I need only invite attention to one more point. Mr Archer assures us that 'Wace is a very sober writer', with 'something of the shrewd scepticism' of modern scholars.[36] What shall we say then, of his long story (ll. 7005-100) of the night visit, by Harold and Gyrth, to the Norman camp, to which Mr Archer appeals as evidence for the lices (l. 7010)? 'Nothing,' replies Mr Freeman (iii. 449), 'could be less trustworthy.... No power short of divination could have revealed it.'[37] Mr Archer tells us he has only space for one instance[38] of Wace's conscientiousness. That instance is his story of the negotiation between William and Baldwin of Flanders on the eve of the Conquest. Of this story Mr Freeman writes:
Of the intercourse between William and Baldwin in his character of sovereign of Flanders Wace has a tale which strikes me as so purely legendary that I did not venture to introduce it into the text.... The whole story seems quite inconsistent with the real relations between William and Baldwin (iii. 718-19).
Comment is superfluous.
Having now shown that Wace's evidence is not corroborated, is not in accordance with that of contemporary witnesses, and cannot on the sound canons of criticism recognized by Mr Freeman himself, be accepted under these circumstances, I propose to show that my case can be carried further still, and that I can even trace to its origin the confused statement in his 'disputed passage' which is said to describe a palisade or defence of some sort or other.
WACE AND HIS SOURCES[39]
In studying the authorities for the Battle of Hastings, I was led to a conclusion which, so far as I know, had never occurred to any one. It is that William of Malmesbury's 'Gesta Regum' was among the sources used by Wace. Neither in Korting's elaborate treatise, 'Ueber die Quellen des Roman de Rou', nor in Andresen's notes to his well-known edition of the 'Roman' (ii. 708), can I find any suggestion to this effect. Dr Stubbs, in his edition of the 'Gesta Regum', dwells on the popularity of the work both at home and abroad, but does not include Wace among the writers who availed themselves of it; and the late Mr Freeman, though frequently compelled to notice the agreement between Wace and William, never thought, it appears, of suggesting the theory of derivation; indeed, he speaks of the two writers as independent witnesses, when dealing with one of these coincidences.[40] The more one studies Wace, the more evident it becomes that the 'Roman' requires to be used with the greatest caution. Based on a congeries of authorities, on tradition, and occasionally of course, on the poetic invention of the trouveur it presents a whole in which it is almost impossible to disentangle the various sources of the narrative. Before dealing with the passage which led me to believe that the 'Gesta Regum' must have been known to Wace, I will glance at some other coincidences. We have first the alleged landing of William at Hastings instead of Pevensey. On this Mr Freeman observed:
Venit ad Pevenesæ, says the Tapestry. So William of Poitiers and William of Jumièges. William of Malmesbury says carelessly, Placido cursu Hastingas appulerunt. So Wace, who altogether reverses the geography, making the army land at Hastings and go to Pevensey afterwards.[41]

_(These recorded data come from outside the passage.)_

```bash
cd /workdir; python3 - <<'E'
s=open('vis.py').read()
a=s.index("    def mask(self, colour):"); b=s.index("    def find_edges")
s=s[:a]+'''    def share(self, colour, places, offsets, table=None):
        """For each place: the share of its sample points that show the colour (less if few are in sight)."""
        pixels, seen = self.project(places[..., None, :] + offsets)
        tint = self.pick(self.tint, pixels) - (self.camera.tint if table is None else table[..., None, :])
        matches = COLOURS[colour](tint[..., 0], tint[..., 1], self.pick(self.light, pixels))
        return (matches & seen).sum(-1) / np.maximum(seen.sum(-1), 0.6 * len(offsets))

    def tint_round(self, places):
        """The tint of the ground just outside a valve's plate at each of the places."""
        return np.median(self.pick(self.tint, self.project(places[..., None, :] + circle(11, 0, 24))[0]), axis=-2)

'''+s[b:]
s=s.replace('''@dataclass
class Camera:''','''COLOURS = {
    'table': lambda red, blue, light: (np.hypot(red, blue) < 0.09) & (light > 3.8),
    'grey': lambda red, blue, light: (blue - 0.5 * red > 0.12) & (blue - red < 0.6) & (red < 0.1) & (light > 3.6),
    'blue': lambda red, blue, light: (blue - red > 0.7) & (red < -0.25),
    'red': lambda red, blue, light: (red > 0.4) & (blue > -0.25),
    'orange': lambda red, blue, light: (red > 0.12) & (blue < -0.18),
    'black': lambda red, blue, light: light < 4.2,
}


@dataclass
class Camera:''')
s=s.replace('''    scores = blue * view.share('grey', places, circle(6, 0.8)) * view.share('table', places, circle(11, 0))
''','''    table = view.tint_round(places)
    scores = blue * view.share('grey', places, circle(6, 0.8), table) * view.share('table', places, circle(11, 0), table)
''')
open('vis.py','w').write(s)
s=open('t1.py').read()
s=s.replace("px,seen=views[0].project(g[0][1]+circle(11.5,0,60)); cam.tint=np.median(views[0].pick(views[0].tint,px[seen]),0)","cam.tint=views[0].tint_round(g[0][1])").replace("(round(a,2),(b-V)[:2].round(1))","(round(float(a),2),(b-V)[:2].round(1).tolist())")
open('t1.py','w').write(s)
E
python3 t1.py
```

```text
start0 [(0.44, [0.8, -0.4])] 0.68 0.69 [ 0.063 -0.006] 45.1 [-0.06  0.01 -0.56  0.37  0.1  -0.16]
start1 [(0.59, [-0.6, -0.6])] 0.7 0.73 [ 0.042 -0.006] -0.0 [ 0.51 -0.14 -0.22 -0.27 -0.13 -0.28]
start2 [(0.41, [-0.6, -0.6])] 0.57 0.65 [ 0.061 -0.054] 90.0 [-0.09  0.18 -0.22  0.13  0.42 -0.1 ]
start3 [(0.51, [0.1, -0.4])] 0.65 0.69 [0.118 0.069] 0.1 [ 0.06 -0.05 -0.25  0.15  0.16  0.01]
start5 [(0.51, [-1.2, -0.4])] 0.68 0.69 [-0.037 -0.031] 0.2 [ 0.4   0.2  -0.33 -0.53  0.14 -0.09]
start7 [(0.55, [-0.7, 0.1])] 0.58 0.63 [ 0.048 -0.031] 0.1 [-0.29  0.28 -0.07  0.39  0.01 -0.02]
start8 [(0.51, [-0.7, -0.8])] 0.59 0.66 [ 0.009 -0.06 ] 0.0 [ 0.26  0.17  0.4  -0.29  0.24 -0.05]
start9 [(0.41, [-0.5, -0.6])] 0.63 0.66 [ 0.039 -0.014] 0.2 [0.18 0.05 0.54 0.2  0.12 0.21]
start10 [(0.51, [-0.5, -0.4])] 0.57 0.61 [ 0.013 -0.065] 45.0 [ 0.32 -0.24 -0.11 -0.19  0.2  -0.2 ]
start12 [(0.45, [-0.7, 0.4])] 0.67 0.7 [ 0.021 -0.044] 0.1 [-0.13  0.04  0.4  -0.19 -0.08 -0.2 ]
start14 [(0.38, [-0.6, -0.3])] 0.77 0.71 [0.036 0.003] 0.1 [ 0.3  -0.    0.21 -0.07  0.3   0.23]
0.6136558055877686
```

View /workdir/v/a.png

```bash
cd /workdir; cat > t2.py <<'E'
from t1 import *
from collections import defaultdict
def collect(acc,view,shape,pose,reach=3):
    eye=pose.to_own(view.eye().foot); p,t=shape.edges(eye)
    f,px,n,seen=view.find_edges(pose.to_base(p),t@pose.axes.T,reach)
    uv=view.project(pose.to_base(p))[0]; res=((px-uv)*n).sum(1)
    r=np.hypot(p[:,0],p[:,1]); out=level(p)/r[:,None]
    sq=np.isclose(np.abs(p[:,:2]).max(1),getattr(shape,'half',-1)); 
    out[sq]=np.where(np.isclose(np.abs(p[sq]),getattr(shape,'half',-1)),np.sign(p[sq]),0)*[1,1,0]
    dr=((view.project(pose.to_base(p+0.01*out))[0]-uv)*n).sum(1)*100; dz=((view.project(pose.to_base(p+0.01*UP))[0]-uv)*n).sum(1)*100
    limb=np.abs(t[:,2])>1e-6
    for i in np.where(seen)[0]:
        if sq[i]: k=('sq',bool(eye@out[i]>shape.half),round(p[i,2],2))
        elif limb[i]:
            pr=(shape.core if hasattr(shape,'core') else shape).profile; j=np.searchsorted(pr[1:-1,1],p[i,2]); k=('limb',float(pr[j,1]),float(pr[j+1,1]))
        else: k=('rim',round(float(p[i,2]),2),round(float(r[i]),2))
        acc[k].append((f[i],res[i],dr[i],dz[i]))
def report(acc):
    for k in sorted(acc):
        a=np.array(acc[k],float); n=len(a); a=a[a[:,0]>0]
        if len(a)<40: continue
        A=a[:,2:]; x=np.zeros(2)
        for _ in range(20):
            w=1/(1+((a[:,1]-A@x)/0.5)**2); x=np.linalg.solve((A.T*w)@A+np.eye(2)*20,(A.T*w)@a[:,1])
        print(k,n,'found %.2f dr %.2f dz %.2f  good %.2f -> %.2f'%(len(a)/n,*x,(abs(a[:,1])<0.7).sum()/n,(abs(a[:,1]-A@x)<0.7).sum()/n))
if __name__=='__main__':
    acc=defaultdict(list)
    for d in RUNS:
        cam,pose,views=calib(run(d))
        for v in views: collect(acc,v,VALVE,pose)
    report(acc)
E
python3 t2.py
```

Here William of Malmesbury, who was probably using 'Hastingas' as loosely as when he applied that term to Battle, appears to be responsible for the mistake of Wace, who may have tried to harmonize him with William of Jumièges by making the Normans proceed to Pevensey after having landed. Take again the hotly disputed burial of Harold at Waltham. On this question Mr Freeman writes:
William of Malmesbury, after saying that the body was given to Gytha, adds acceptum itaque apud Waltham sepelivit.... Wace had evidently heard two or three stories, and, with his usual discretion, he avoided committing himself, but he distinctly asserts a burial at Waltham.[42]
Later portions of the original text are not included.